Há uma distância intergaláctica entre o chororô narcisista no Planalto e o discurso de pacificação do presidente eleito ainda no domingo (30). Se fosse sério, Bolsonaro estaria cacifado por 58 milhões de votos como líder legítimo da oposição. Para isso, porém, seria necessário viver uma nova vida desde o zero. O homem que nunca teve estatura para a função que conquistou começa a escrever os últimos capítulos de seu mandato imbuído do espírito de baixo clero com que, num ato falho, pediu votos para "deputado federal" no debate da TV Globo. Entrará para a história como o presidente que, derrotado por estreita margem nas urnas, amuou-se, recusou-se a cumprimentar o vencedor, meteu-se em pijamas e foi dormir. Calou-se por quase dois dias e quando abre a boca é para dizer nada.
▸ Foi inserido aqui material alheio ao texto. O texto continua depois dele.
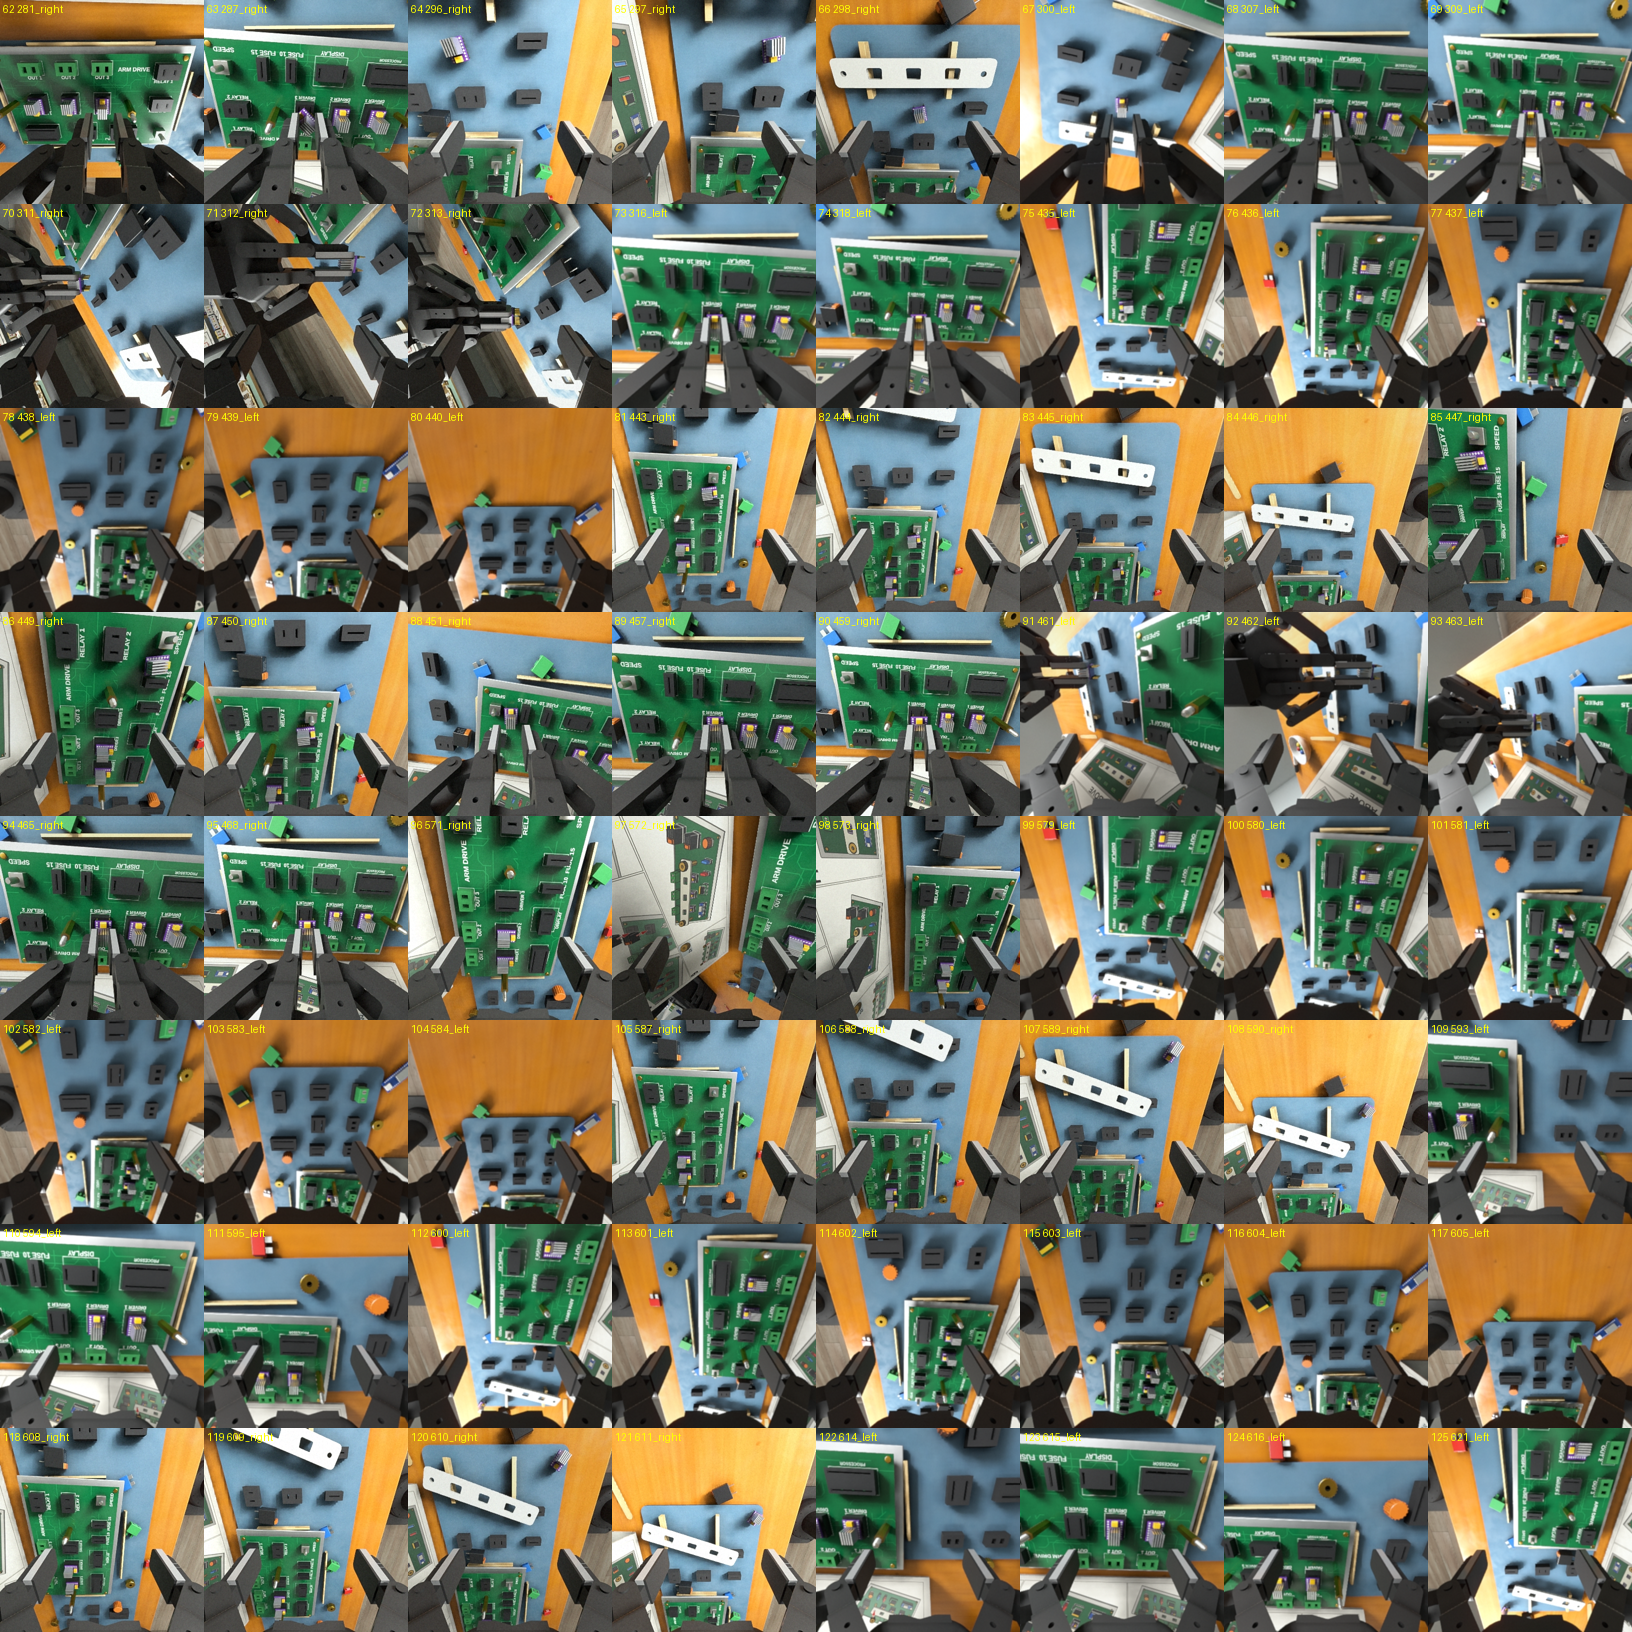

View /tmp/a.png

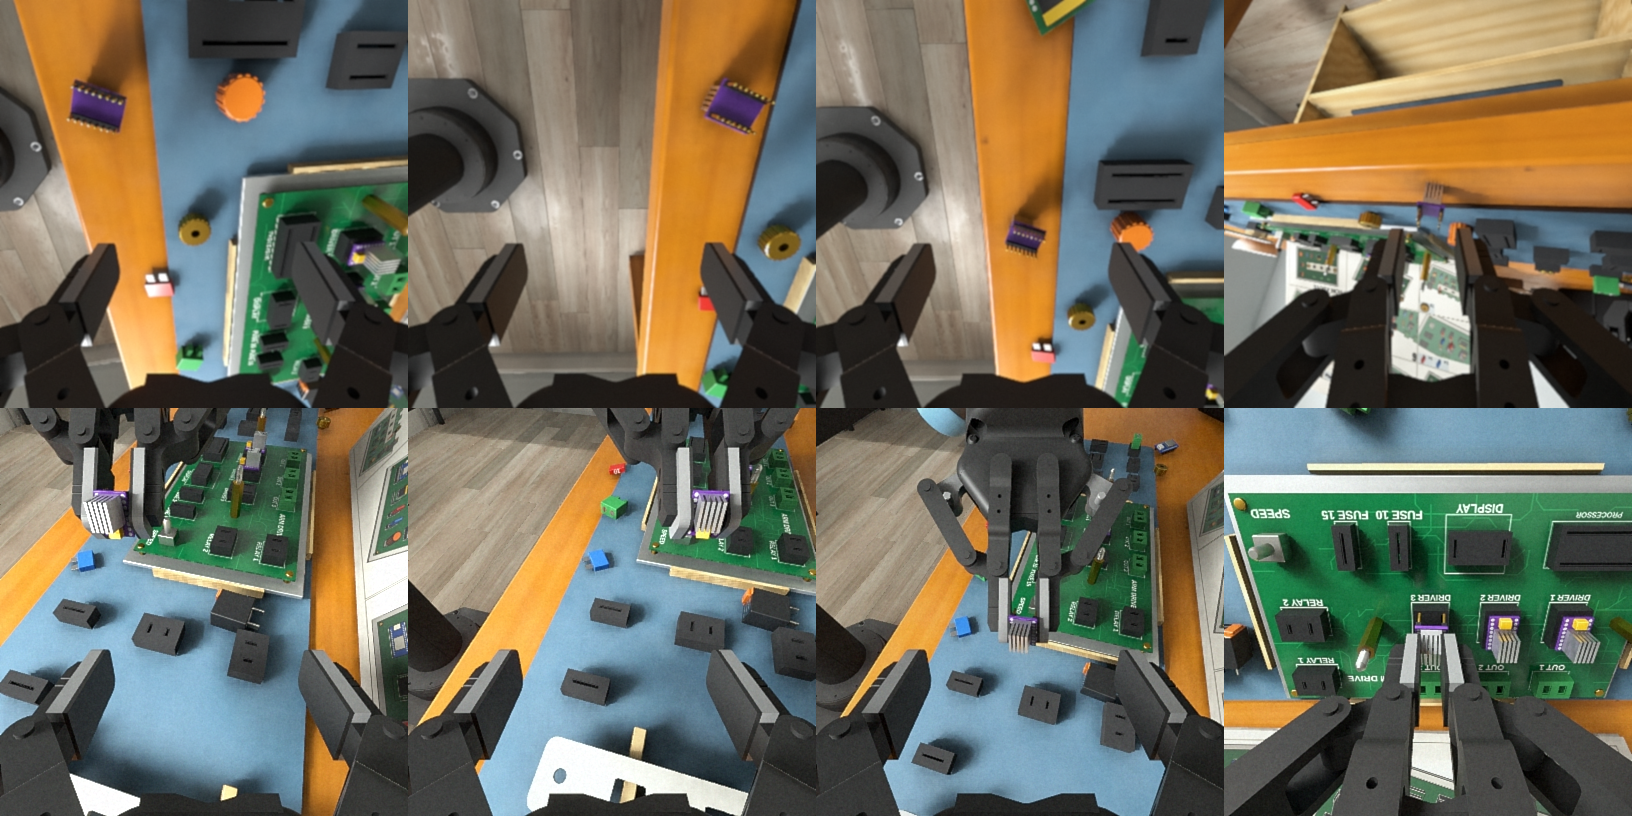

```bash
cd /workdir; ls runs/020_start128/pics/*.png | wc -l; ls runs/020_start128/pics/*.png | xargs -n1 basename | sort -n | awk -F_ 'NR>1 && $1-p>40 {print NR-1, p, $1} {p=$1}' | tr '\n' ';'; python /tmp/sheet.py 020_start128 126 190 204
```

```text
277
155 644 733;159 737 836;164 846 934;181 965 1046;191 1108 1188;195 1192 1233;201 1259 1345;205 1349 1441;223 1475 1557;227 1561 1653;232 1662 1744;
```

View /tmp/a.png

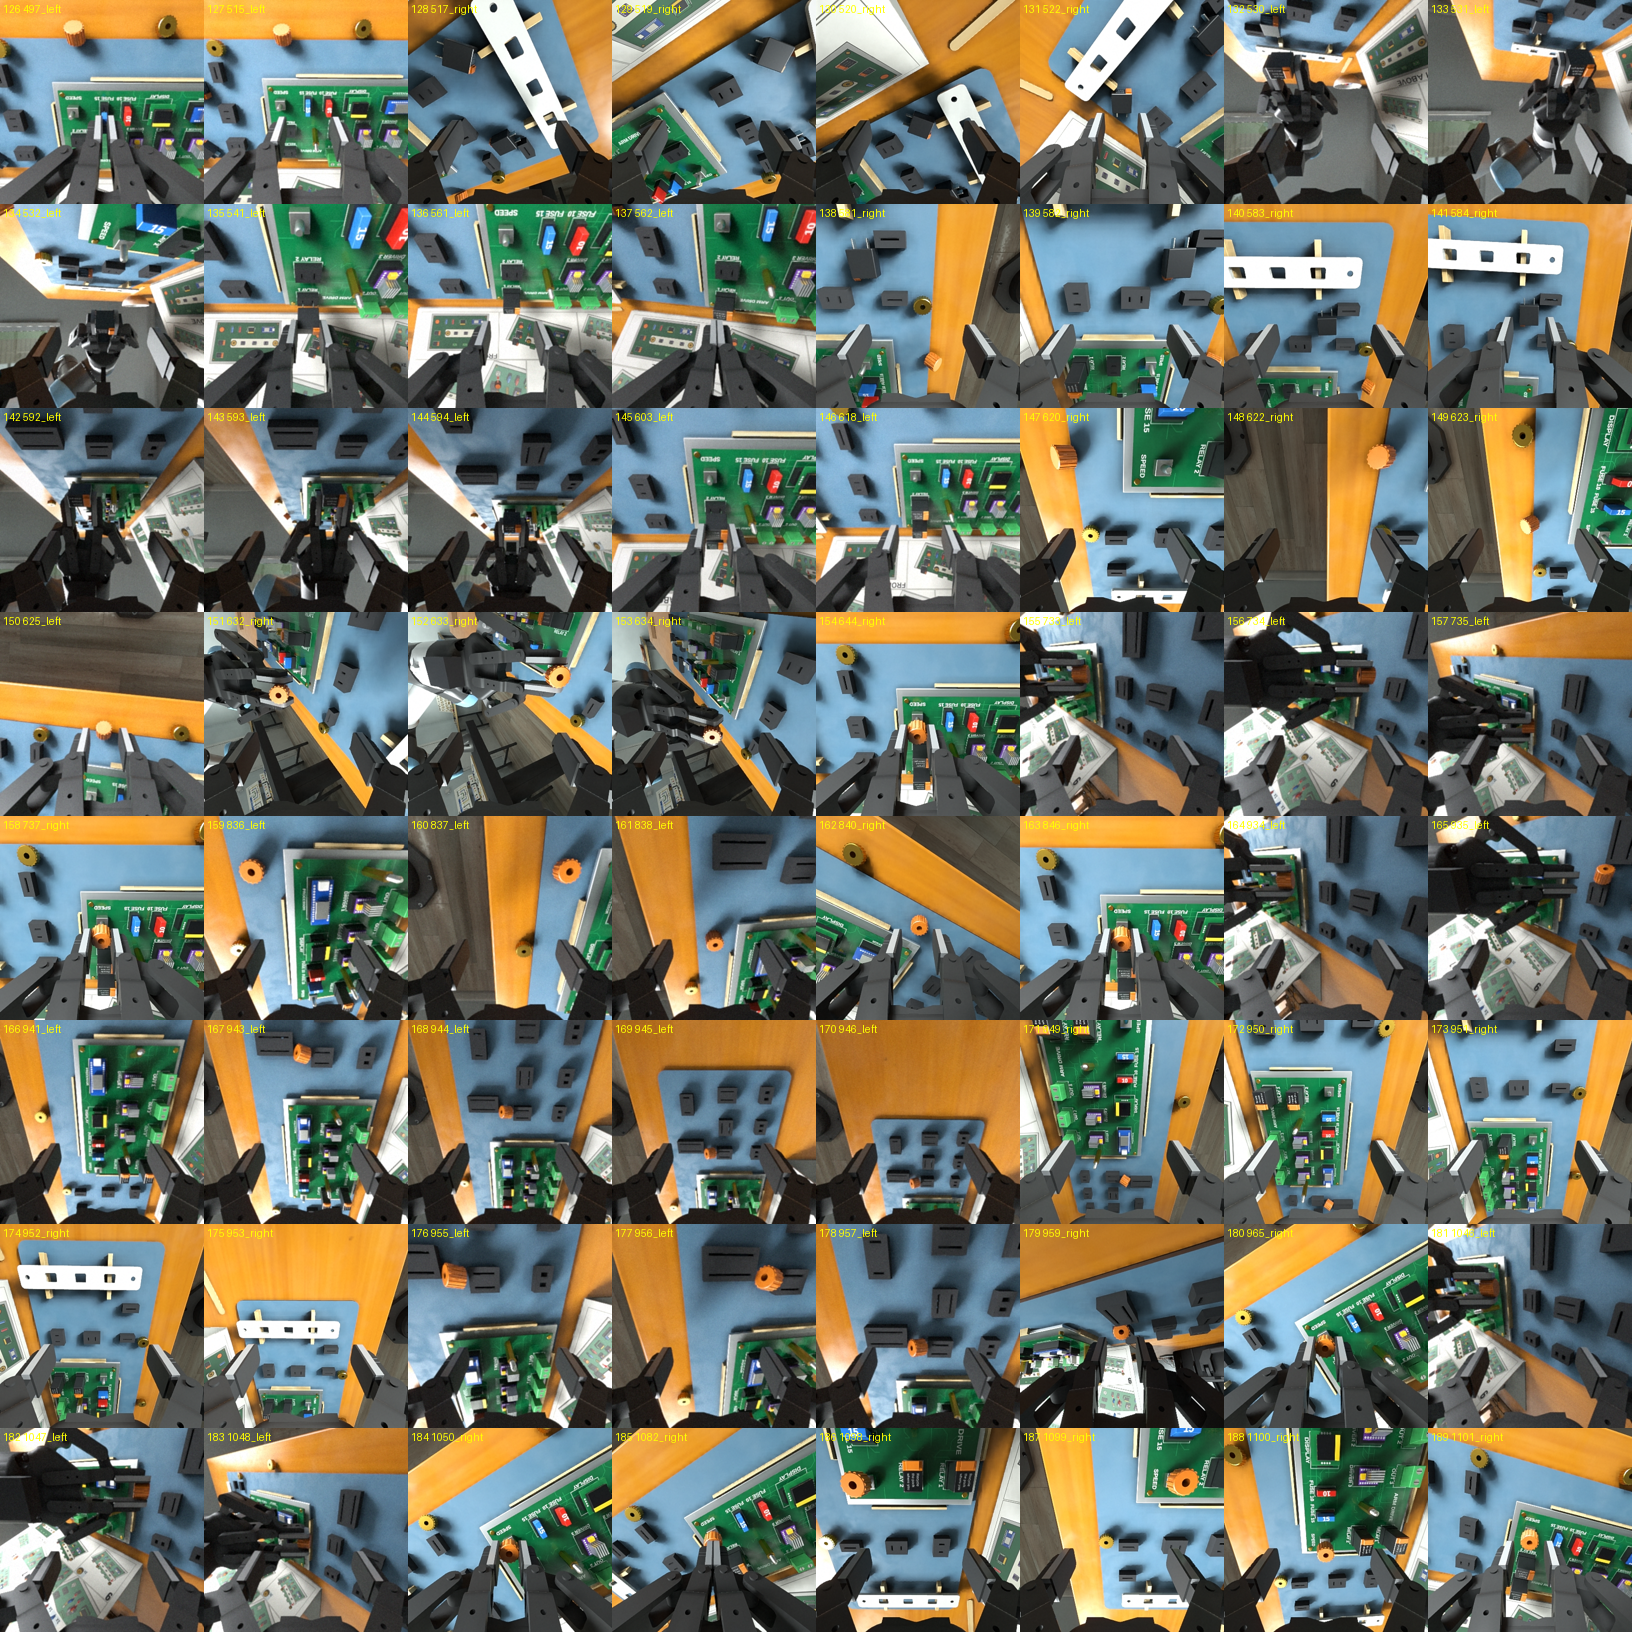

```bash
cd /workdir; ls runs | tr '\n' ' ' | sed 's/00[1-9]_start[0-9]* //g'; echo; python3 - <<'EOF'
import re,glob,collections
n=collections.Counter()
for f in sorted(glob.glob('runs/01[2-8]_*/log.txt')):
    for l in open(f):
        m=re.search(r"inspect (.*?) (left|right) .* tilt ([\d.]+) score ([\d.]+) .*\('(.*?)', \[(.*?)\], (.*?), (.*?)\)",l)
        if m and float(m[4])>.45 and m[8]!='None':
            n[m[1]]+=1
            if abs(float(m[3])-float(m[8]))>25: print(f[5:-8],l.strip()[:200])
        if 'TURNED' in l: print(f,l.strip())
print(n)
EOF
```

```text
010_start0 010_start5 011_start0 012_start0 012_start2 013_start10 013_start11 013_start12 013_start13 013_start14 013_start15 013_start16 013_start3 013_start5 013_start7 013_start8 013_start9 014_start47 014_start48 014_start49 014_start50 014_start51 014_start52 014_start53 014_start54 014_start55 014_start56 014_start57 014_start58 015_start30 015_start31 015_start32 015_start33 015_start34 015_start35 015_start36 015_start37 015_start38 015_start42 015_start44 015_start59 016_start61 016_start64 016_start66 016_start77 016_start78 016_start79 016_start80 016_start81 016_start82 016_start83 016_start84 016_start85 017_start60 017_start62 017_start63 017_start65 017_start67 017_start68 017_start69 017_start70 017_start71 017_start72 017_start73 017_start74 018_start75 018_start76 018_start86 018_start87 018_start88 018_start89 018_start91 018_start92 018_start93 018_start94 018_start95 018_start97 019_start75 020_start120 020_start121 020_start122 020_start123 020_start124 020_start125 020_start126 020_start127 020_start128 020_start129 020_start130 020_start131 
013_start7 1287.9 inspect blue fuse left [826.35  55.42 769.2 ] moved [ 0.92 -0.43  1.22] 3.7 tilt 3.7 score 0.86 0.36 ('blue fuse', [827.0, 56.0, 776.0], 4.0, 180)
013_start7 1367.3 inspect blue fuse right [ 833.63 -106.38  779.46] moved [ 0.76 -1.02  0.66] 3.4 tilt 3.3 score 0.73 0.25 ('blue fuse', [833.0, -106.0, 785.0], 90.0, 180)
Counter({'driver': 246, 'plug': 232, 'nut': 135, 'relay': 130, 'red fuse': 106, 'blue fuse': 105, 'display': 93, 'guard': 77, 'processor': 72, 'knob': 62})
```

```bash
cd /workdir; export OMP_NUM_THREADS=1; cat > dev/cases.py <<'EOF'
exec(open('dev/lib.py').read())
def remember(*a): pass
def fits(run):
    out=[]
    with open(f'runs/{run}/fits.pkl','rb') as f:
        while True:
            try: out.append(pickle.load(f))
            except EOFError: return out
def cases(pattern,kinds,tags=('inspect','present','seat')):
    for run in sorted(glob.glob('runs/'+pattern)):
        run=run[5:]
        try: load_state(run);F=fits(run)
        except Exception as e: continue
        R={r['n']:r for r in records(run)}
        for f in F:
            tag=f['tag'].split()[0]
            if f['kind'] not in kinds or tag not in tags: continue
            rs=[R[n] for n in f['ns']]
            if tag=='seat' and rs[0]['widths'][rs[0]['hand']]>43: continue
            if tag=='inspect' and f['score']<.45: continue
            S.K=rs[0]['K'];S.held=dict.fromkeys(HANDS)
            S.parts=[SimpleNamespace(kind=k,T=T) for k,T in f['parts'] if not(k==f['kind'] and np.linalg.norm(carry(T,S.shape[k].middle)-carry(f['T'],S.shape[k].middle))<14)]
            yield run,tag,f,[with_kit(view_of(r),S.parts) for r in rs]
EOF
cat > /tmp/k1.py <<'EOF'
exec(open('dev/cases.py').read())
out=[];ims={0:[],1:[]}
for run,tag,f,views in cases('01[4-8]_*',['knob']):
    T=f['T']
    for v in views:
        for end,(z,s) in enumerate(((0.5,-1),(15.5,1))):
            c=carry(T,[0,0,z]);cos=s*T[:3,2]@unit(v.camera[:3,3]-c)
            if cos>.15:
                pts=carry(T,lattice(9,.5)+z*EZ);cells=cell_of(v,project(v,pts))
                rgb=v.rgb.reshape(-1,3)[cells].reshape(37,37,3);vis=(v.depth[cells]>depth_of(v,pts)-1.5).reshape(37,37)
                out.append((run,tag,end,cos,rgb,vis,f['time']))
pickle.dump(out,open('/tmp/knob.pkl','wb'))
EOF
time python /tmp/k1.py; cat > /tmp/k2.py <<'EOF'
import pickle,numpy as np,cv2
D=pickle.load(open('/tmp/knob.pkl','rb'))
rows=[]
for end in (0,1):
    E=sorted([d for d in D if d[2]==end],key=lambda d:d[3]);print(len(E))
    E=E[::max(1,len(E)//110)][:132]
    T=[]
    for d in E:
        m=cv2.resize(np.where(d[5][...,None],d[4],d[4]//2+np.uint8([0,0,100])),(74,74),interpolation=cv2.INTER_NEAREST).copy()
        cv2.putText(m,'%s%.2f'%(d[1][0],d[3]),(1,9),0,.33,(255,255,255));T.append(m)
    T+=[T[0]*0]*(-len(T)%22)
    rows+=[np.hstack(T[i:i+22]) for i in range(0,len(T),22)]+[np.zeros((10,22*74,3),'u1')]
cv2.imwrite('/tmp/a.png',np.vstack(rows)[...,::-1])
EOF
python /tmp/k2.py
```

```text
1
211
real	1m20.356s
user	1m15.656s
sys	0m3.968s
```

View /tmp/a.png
Cumprindo uma espécie de aviso prévio, o ex-presidente em exercício age como o funcionário que, sabendo-se demitido, usa o xerox da firma para imprimir currículo - teria combinado casa, salário e advogados com o presidente do PL, segundo o jornalista Leandro Mazzini, da Istoé - e o telefone para espalhar fofocas - teorias estapafúrdias sobre fraude eleitoral não surgem no éter. Diante da imagem do chefe que pendura o paletó para escafeder-se misteriosamente, sua equipe de seguidores delirantes imagina uma estratégia brilhante por trás do silêncio e vai às ruas em patética insurreição. Uma turba feita do mesmo material dos invasores do Capitólio. À moda de Trump, servirão como bucha de canhão também por aqui. Serão abandonados por Bolsonaro, como tantos outros o foram ao longo dos últimos anos.

Batente que é bom, nada. E nesse ponto é melhor para o Brasil: como o país nunca foi prioridade para Bolsonaro, é recomendável que a transição fique sob responsabilidade de assessores com o mínimo compromisso republicano. Quanto a Bolsonaro, desempregado depois de mais de 3 décadas ininterruptas de cargo público, começa a se despedir da presidência realizando mais uma proeza: sair menor do que entrou.